Tolerating between-homes dependency. The second way in which pain is resolved starts in the systemic adjustments that require the help of other families, and specifically the provider family. Many relatives help recycler families, which are constantly adjusting their support systems according to their limitations. Also, this is shown by the relative statistics of land-tenure that compares Lima and the population here addressed. By normalizing this help, families become co-dependent.

Helping is a social imperative among recyclers. Between-family help allows to survive in times of need. This help can involve sharing knowledge to work, work burdens, money, a place to live and even security. Recycler families can receive help from parents and at the same time from other family-members. On the contrary, extreme isolated cases are seen as deserving unconditional community help.

Because I take care [of my sick] husband, I can’t go anywhere now. Sometimes my son brings me left over junk for me, and with that I put together some money for the month. That added to what the neighbors give to me. And sometimes I also go out and I use whatever I get to earn something, even . . . [my two sons] died recently, and my other son works but he gives me anything at all.

This particular case contrasts with recyclers who get help from their parents. This kind can be more or less conflictive depending on the helper family power. On the one hand, there is disciplinary dependency. In particular, renting a room demands multiple-family cohabiting. Conflicts originate in not paying the rent, comparison of rights or life-styles, and other mutual complaints that appear with time. On the other hand, cooperative dependency is characterized by flexible parents, and doesn’t generate suffering. Compare these two examples:

There are a lot of trouble with the brother of my husband. He had told Juan to build a second floor for the house, and three weeks ago he came here. They started arguing . . .  Meanwhile, my daughters were watching TV in the first floor. . . . They almost hit each other. My daughters came out crying, telling them to stop.

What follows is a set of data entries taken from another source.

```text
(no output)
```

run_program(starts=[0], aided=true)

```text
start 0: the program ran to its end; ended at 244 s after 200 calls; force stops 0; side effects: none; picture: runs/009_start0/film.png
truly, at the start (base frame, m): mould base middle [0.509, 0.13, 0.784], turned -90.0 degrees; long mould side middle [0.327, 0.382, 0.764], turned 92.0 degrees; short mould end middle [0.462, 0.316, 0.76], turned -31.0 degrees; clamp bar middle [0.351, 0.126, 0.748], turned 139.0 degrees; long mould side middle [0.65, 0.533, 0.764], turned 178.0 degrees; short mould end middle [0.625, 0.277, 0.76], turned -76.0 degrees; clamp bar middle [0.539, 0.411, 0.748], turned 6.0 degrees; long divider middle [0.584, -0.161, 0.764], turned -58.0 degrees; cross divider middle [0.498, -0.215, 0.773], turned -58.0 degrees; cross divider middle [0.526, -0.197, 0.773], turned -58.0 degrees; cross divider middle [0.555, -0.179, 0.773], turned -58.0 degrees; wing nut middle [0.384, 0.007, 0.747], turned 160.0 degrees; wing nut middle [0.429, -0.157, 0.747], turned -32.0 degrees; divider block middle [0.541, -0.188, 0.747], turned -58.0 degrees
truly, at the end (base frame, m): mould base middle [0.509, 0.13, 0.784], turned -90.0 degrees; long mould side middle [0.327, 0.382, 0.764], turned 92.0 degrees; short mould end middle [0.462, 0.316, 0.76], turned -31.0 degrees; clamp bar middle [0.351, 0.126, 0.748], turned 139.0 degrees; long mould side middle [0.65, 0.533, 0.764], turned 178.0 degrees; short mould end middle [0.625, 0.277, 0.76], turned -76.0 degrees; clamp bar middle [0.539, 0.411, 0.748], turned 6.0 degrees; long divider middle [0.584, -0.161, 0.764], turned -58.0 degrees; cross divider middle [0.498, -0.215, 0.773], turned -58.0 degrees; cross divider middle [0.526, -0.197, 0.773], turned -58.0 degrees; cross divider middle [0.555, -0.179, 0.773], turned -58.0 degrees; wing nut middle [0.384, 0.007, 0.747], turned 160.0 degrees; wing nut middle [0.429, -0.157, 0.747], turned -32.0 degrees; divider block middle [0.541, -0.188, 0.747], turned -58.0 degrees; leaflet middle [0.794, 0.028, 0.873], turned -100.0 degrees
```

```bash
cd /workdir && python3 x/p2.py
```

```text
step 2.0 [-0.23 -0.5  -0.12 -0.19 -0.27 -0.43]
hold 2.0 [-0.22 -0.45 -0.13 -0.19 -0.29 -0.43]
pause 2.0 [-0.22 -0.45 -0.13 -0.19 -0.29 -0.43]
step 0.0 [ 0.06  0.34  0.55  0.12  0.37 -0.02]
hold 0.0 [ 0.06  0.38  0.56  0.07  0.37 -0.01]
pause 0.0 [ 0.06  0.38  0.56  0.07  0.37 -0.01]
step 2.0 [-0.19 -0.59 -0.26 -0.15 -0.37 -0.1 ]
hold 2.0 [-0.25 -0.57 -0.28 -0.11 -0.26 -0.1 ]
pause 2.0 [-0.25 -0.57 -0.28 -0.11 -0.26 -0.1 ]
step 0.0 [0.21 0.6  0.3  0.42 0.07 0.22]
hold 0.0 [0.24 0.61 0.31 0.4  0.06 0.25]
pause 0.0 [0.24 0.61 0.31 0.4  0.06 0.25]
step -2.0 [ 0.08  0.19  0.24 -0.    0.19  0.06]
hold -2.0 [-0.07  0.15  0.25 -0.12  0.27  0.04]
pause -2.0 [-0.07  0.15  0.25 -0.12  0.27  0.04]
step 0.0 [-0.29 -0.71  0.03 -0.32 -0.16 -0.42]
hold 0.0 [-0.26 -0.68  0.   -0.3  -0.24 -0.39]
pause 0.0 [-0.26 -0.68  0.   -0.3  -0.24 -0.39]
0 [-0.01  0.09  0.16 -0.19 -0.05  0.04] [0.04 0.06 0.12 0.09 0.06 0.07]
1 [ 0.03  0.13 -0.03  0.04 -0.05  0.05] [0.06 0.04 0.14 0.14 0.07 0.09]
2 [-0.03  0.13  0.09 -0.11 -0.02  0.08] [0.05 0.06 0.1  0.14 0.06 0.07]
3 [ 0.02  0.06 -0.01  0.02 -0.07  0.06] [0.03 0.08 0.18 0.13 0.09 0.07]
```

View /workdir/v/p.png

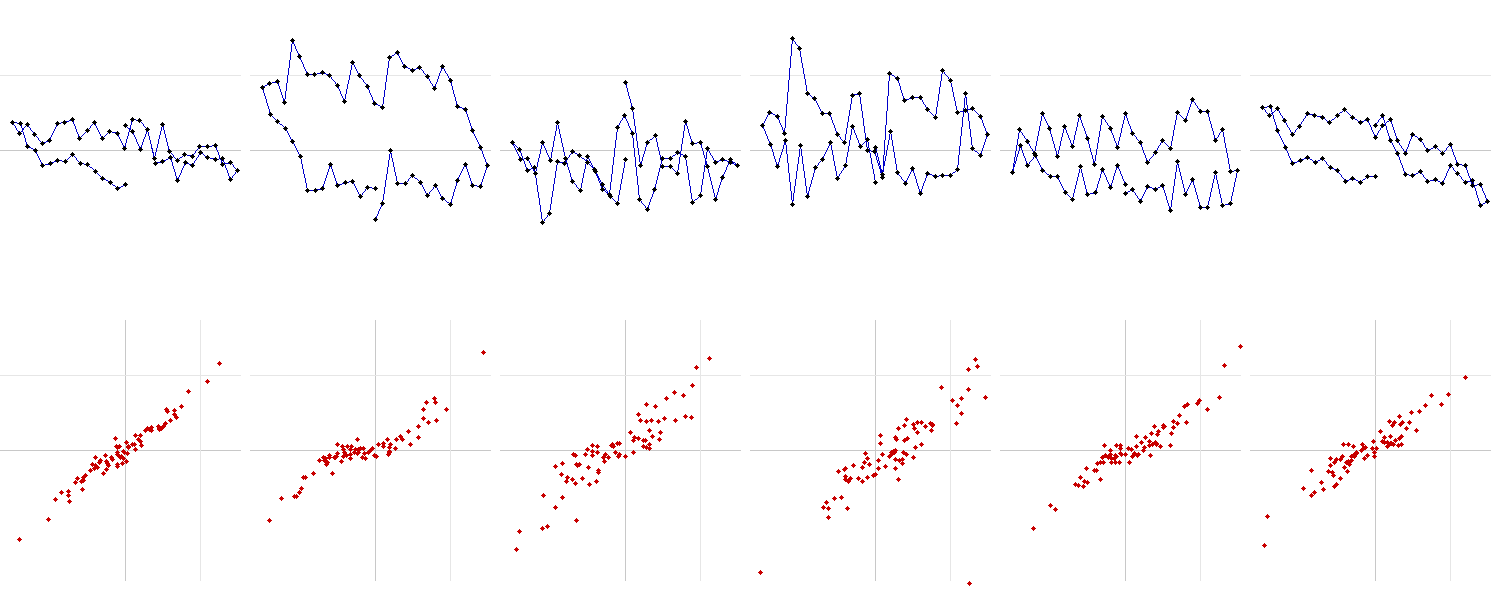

Sometimes my daughters don’t have an even job . . . in the firm they work at   . . . . So, their work last a short time, sometimes days, or two weeks. . . .  In those moments I have to give them a hand.

Tolerating between-homes dependency is also a role differentiated pattern. Providers are used to receive help from their parents. This help is usually related to stability: provider men give away bikes, work options and spaces to other providers (“my dad gave me this bike,” “this little room his dad gave to us”). Compared to them, carers usually receive sporadic help due to pregnancies, sickness, or having no other options for help, as shown by direct support for doing tasks, loans, and sharing work knowledge (from the woman cited previously: “my mother-in-law, she tells me ‘Doris this is coated paper’ or ‘this is plastic’”). Also, they seem not to ask for help to their parents as providers do.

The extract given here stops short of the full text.